Эти чайки и фейерверки не раз пройдут перед читателем в прозаической сюите хроникальных, в одну страничку, заметок Лесамы, которые он печатал в 1949–1950 годах под рубрикой «Гавана» в литературном приложении к старой, еще XIX века, столичной газете (туда его, так же как Борхеса, Карпентьера, Астуриаса и многих других, пригласил заведовавший Приложением до своей эмиграции в Испанию дружественный поэт и журналист Гастон Бакеро). Заметки продуманно мозаичны и вместе с тем нимало не отступают от главного для Лесамы, не упрощают (уплощают) его мысль. Больше того, «Гавана» – как согласятся позднейшие критики и комментаторы – это своего рода малая Summa всего продуманного и написанного автором. В центре сюиты – образы дома, города, острова как идеального устройства человеческого общежития; еще раз напомню, что речь идет о поэтической утопии дома и города, о «теологии острова», по выражению уже цитировавшегося Синтио Витьера.

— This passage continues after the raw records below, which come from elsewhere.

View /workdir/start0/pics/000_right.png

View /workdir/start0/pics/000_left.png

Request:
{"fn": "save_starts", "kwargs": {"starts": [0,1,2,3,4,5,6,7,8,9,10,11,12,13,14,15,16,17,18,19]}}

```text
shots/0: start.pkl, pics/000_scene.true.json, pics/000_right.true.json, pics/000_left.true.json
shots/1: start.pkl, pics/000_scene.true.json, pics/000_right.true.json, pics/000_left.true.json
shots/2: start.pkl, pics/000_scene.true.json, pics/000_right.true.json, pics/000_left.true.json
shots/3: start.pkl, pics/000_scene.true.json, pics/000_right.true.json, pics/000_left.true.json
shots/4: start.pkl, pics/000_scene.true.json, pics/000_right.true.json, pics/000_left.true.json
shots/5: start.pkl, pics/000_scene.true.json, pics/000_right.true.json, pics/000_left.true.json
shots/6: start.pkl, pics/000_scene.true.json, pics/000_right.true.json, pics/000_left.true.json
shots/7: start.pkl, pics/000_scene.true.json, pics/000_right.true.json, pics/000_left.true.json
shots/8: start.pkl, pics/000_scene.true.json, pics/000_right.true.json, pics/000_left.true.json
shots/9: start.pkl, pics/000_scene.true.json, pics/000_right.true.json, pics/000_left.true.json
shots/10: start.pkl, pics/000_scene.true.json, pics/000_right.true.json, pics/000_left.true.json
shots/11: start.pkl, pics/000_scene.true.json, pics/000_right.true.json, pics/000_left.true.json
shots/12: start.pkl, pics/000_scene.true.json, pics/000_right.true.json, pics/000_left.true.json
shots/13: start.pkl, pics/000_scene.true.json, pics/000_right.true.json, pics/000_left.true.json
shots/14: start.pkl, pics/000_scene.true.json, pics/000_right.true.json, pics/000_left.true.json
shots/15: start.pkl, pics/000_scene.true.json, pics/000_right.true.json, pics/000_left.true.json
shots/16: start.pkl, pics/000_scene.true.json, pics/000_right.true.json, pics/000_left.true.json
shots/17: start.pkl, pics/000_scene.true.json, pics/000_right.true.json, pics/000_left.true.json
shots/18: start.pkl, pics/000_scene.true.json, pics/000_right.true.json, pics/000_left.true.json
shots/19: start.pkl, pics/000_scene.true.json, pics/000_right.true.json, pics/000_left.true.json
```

Испанский поэт, из лучших в своем поколении, Хосе Анхель Валенте во второй половине 1960-х посетил Лесаму в его доме на столичной улице Трокадеро (он практически безвыездно обитал там с 1929 года и прожил до кончины). В письме кубинскому писателю Валенте вспоминал потом строки из лесамианского «Гимна нашему свету»:
И, пускай не изменит слух,
глаз – как гончая – днем и ночью
ищет тайное средоточье,
где огнем пламенеет Дух, —
и пытался по памяти восстановить или угадать лесамианский образ кубинской столицы. Он спрашивал «учителя» (так в его письме!): «…не есть ли Гавана – один из великих городов земли, хранящих тайну доступа к незримой недвижности средоточия, бесконечному покою головокружительного круговорота, растительной завязи солнечного луча?» А сам Лесама в одной из заметок гаванской сюиты раскрывал тему так: «Начиная с греческих городов, построенных на непосредственно видимом, на культуре глаза, до современных гигантских столиц, воздвигнутых как бы на видéнии, впечатанном в память, на бесконечных вариантах единой и сложной симфонии, гуманистическая полнота сущего противостоит здесь безымянным силам, низшим организмам и леденящему хаосу… Так что каждый город пронизан ностальгией по Вавилонской башне и Лествице Иакова, по бесконечно отдаляющемуся пределу и отчеканивающей сон форме». Заметим: главное и тут – ритуальная сосредоточенность, а не оргиастический хмель, раздвигающиеся границы, а не вздыбившаяся бесформенность.
В сюите «Гавана» взгляд автора – и читателя – свободно перескакивает с приезда Яши Хейфеца, выступления Алисии Марковой или выставки художников «Парижской школы» на причуды местной погоды и ухищрения гаванской кулинарии, прогулка до городского рынка перемешивается с экскурсом в историю европейского градостроительства, а блестки цирковой наездницы из Японии вплетаются в сияние католического Рождества. Повседневность как угол зрения задана тут самим жанром газетной хроники, к которому Лесама, уже вполне известный в избранных кругах герметичный поэт и эссеист, относится, отмечу, без малейшего снобства. Привязанность к домашнему укладу и женскому началу диктуется в «Гаване» биографией маминого сына (в уже цитировавшемся письме Марии Самбрано он, после смерти Росы Лимы де Лесамы, признавался, что чувствует себя и сыном и отцом своей матери) и к тому же с детских лет не очень здорового, привязанного к дому человека, а оборачивается мифологией домашних обрядов и утопией нерушимого уклада в кругу близких.
Общий же дух праздничного таинства, который, как известно, веет где хочет, внушен всем складом и мировоззрением нашего автора, этого «орфического католика», как его назвала в своем мемуаре Мария Самбрано. Суть сущего для Лесамы – в счастливом и непрестанном творческом пресуществлении.